That is what I thought too. I think it is just a mislabelled MP3 from the pre CDDB days.
post #32 of 41

I really can't stop listening to Marc Cohn and Michael Sembello. The latter's "Caravan of Dreams" is perfect for the modern soft man. 

post #33 of 41

I'm going to cheat a little, but only to the same extent as a couple of Depeche Mode songs listed in the OP, as these are1990 but stylistically fits right on the threshold of both decades.

 

Jesus Jones - Who? Where? Why? and International Bright Young Thing

post #34 of 41

WARNING: Don't get remastered CDs.


From The Guardian:

Quote:

EMI defends Duran Duran remasters

Label has 'no plans' to recall CDs after complaints about the sound quality – including those from the band themselves

Duran Duran's recently remastered albums are "not necessarily wrong", EMI said this week, after months of criticism by fans and even the band themselves. Despite admitting at least one audio glitch, the label said it has "received both positive and negative comments about the mastering" and has "no plans" to recall the discs.
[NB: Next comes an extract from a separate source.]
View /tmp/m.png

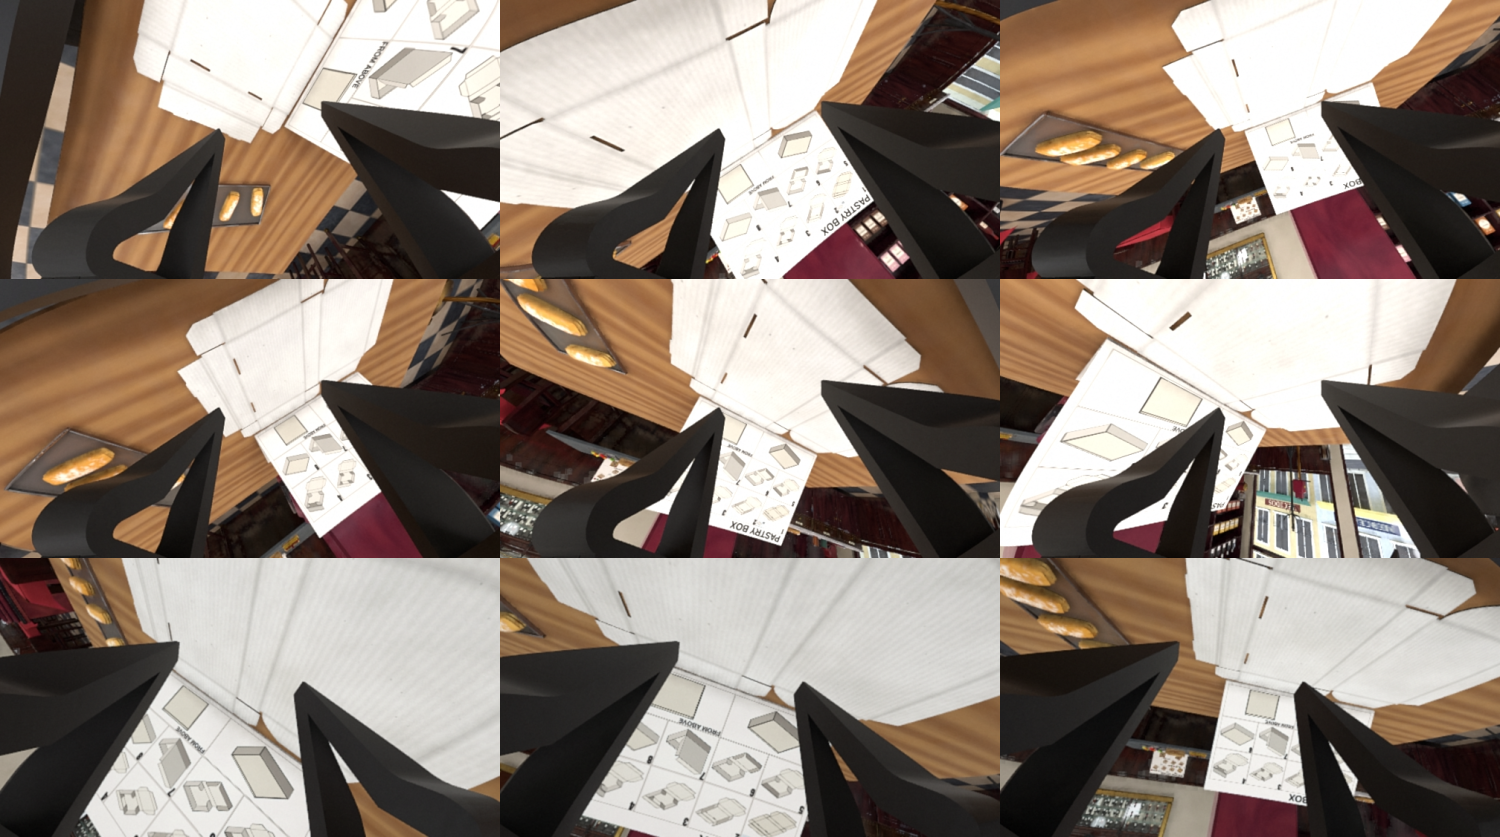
This spring, EMI released expanded, remastered versions of two of Duran Duran's early albums: the group's self-titled debut, from 1981, and 1983's Seven and the Ragged Tiger. But although these reissues included fancy deluxe editions with postcards, DVDs and rarities, there was one nagging problem: the music. Just days after the discs were released, Duranies were filling message-boards with criticism of the mastering, citing audio "level-bouncing" and other problems. "These new remasters have lost all of their dynamic range, have been compressed into a big brick wall of garbage, and the high range/treble's pushed so high that it's literally painful on the ears to listen to," wrote one fan on Amazon. "The special editions' content and packaging promised to be on the level with the well-known Duranies' passion, but it's no less stunning that someone proved so easy in publishing a flawed audio product on an historic album fans know since 1981," complained another, pushing for a full recall of the discs.

Not only were fans disappointed – the band were too. "I don't for one second believe [Duran Duran] would say 'That sounds amazing!!!', and I don't believe for one second that THEY would want their music destroyed like this," suggested one fan. It seems he was correct. On Twitter, Duran Duran guitarist Andy Taylor slammed the new releases. "Sounds like it was done down the pub," he wrote. "Permission will be buried in a 30-year old contract, but I can express my utter disgust & the remastering's crap." He also condemned EMI's decision to put Duran Duran demos as extras on the reissues. "Shame on all involved," he wrote. "They should be gifting them to fans after 30 years of support."

This week, EMI finally issued a statement addressing the criticism (via Slicing Up Eyeballs). "It has come to our attention that some fans have suggested that the mastering on the recently reissued [albums] is incorrect. Mastering is always subjective, and we acknowledge that the mastering on these versions is different to that of previous remasters, however that does not necessarily make it wrong," the label said. "We will always take on board constructive criticism and act upon it, where we believe it appropriate, and we respect the opinions of the fans."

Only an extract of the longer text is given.